Maria: la confiance est rompue

Mais les revenus pratiqués par la PME cachaient des conditions de travail jugées mauvaises par Maria et qui avaient, toujours selon elle, poussé beaucoup d'ouvrières a quitté l'entreprise. "Les jours de neige, on était obligée d'aller travailler. S'il y avait une grève de bus, on devait aller travailler. On ne pouvait pas être malade, etc. Les gens en ont eu marre", raconte-t-elle. Maria, elle, était restée. La faillite l'a poussée dehors. Lorsque nous l'avons jointe, à la fin du mois de décembre, elle n'était pas encore inscrite au chômage, attendant des documents qui devaient être signés par le curateur (la personne nommée pour gérer l'entreprise après la faillite). Quant à sa paie de novembre et celle de ses ultimes jours de travail en décembre, elle ne sait pas quand elle en verra la couleur. A l'heure actuelle, le curateur cherche toujours un repreneur. S'il n'en trouve pas. Le Fonds de fermeture pourrait intervenir afin que Maria et ses collègues reçoivent les salaires impayés. "On nous a expliqué que cela prendrait de nombreux mois", nous rapporte Maria.

La quadragénaire nous raconte qu'une de ses collègues vivait sa troisième faillite d'entreprise de titres-services. "C'est vraiment honteux.

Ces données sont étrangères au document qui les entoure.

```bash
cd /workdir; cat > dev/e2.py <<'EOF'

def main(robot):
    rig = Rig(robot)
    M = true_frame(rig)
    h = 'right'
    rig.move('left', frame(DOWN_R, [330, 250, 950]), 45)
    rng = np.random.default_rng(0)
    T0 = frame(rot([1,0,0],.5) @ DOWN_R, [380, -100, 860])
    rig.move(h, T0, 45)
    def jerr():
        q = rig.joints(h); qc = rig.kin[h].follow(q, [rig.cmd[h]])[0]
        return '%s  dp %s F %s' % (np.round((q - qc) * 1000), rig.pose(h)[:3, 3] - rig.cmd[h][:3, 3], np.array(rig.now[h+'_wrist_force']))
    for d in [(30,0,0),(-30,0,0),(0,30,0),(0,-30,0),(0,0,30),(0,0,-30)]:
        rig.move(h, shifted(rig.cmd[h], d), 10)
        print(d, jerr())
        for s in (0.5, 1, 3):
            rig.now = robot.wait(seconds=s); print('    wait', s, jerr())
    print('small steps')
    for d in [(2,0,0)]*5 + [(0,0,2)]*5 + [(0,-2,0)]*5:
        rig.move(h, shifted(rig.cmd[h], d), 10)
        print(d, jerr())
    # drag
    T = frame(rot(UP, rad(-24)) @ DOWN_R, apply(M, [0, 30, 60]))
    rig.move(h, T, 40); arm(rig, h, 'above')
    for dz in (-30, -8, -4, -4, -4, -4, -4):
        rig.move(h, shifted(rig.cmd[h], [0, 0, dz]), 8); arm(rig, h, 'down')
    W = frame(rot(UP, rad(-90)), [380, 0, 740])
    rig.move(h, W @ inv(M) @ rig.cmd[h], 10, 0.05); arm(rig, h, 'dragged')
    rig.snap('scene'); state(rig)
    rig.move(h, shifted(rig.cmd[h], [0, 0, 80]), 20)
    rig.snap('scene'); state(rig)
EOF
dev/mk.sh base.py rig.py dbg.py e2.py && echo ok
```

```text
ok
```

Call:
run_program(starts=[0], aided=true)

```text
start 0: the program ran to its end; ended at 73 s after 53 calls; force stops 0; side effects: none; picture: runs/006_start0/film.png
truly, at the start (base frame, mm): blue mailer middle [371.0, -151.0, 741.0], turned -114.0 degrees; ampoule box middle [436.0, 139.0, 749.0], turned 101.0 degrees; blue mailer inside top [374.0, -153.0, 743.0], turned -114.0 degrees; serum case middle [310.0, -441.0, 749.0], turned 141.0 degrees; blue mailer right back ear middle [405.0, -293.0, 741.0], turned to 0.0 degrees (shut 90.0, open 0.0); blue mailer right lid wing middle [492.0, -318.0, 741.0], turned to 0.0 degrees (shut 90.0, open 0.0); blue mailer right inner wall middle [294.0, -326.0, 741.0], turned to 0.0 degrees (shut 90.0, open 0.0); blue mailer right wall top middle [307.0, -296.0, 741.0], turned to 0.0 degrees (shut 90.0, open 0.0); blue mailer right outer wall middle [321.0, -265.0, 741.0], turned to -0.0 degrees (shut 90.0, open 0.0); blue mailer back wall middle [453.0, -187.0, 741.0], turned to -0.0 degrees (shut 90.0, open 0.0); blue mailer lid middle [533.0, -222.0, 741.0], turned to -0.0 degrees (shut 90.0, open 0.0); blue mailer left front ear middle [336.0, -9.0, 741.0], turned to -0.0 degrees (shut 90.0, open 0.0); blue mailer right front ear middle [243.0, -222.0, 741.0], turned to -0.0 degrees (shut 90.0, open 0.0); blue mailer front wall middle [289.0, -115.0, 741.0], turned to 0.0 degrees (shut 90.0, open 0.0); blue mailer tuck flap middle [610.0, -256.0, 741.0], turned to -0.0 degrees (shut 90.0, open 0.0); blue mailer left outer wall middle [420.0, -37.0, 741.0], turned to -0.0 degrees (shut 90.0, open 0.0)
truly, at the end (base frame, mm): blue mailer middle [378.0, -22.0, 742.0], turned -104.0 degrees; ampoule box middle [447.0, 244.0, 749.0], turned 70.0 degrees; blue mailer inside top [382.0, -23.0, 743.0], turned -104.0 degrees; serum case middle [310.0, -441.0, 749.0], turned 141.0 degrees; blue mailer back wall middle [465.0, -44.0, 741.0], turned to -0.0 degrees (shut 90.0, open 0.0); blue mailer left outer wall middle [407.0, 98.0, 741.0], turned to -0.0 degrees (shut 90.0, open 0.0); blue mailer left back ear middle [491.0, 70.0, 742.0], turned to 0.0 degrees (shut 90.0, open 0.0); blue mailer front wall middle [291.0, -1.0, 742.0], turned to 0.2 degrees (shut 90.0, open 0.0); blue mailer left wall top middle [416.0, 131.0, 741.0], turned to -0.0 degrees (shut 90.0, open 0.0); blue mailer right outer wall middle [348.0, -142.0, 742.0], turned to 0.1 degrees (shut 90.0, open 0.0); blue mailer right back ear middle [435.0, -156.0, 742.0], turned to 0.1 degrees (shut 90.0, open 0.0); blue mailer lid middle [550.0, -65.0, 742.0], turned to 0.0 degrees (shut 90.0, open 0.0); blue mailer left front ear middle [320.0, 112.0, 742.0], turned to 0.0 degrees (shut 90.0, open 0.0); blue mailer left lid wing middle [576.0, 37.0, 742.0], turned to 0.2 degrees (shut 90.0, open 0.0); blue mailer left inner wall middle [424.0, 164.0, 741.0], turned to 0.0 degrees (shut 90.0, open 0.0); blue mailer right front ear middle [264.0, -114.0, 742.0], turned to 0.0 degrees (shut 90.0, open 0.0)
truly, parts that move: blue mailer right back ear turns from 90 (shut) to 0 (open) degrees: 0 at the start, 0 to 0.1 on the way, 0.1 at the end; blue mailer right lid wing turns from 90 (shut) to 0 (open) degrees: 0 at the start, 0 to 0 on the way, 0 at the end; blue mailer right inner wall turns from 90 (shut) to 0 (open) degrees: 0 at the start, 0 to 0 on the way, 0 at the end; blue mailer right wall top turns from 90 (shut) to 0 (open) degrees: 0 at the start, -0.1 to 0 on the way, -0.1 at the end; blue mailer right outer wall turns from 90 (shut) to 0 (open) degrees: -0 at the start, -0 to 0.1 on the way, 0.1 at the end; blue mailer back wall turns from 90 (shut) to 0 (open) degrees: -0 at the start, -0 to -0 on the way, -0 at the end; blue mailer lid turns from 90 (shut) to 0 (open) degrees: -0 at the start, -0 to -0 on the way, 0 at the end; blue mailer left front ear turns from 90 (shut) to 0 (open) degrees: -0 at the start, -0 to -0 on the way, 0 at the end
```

C'est subventionné par l'Etat et après on ne sait pas ce que les patrons des entreprises de titres-services font avec. Et nous, on ne nous paie pas. On vit une situation vraiment difficile, ce n'est pas bien géré", déplore Maria qui assure qu'elle se méfiera désormais de ces entreprises avant d'y retourner. D'ailleurs, dégoûtée, elle n'est pas prête à recommencer tout de suite. La confiance est rompue. Pourtant, la demande existe. Ils étaient nombreux, place Saint-Paul, patron(ne)s de PME de titres-services à vouloir convaincre Maria et ses collègues d'intégrer leur entreprise, alors que celles-ci sortaient à peine d'une réunion d'information au cours de laquelle le curateur avait expliqué la faillite et ses suites. "Le jour de la réunion, plusieurs personnes nous attendaient en bas. Les propositions étaient pires que celles qu'on connaissait. C'était une surenchère", décrit-elle.

Deux hausses du prix des titres-services en un an

Le secteur ne semble donc pas "à l'agonie" comme l'affirment certains. L'inquiétude prédomine toutefois. La nécessité de faire des économies pour résister à la crise a poussé le gouvernement Di Rupo a augmenté les tarifs. Une première hausse s'est produite le 1er janvier 2013, le prix du titre-service passant de 7,5 à 8,5 euros. Un an plus tard, le 1er janvier 2014, nouvelle hausse, cette fois de 50 cents (9 euros l'unité pour les 400 premiers chèques par personne, pour les 800 premiers par ménage). La première augmentation n'a pas eu une influence marquée sur le nombre de titres-services achetés par les particuliers. Qu'en sera-t-il de celle de 2014 ? Le secteur a exprimé ses craintes. "Si un utilisateur sur dix réduit ses prestations hebdomadaires d'une heure, c'est quasiment 2.500 emplois qui passeront à la trappe", a récemment précisé Unitis, l'Union des entreprises des titres-services, qui a demandé aux autorités de s'engager à ne plus augmenter les prix et à maintenir le système dans des conditions viables pour les entreprises.

"Un Noël comme ça, c'est désagréable"

En attendant, les 90 ouvrières qui ont quitté le "Train d'enfer" doivent continuer à vivre. "Une fille a été au CPAS, on lui a dit qu'elle devait aller au Resto du cœur. Un Noël comme ça, c'est désagréable. On n'en meurt pas pour autant, c'est vrai. Mais ce n'est pas normal", estimait Maria que nous avions jointe à la veille des fêtes et qui songeait aussi à ces filles étrangères, nombreuses dans son secteur, incapables de parler le français: "Moi, je sais me défendre car je parle la langue mais certaines ne parlent pas le français, ne savent ni lire ni écrire. Imaginez-vous leurs difficultés pour remplir des papiers ou connaitre leurs droits."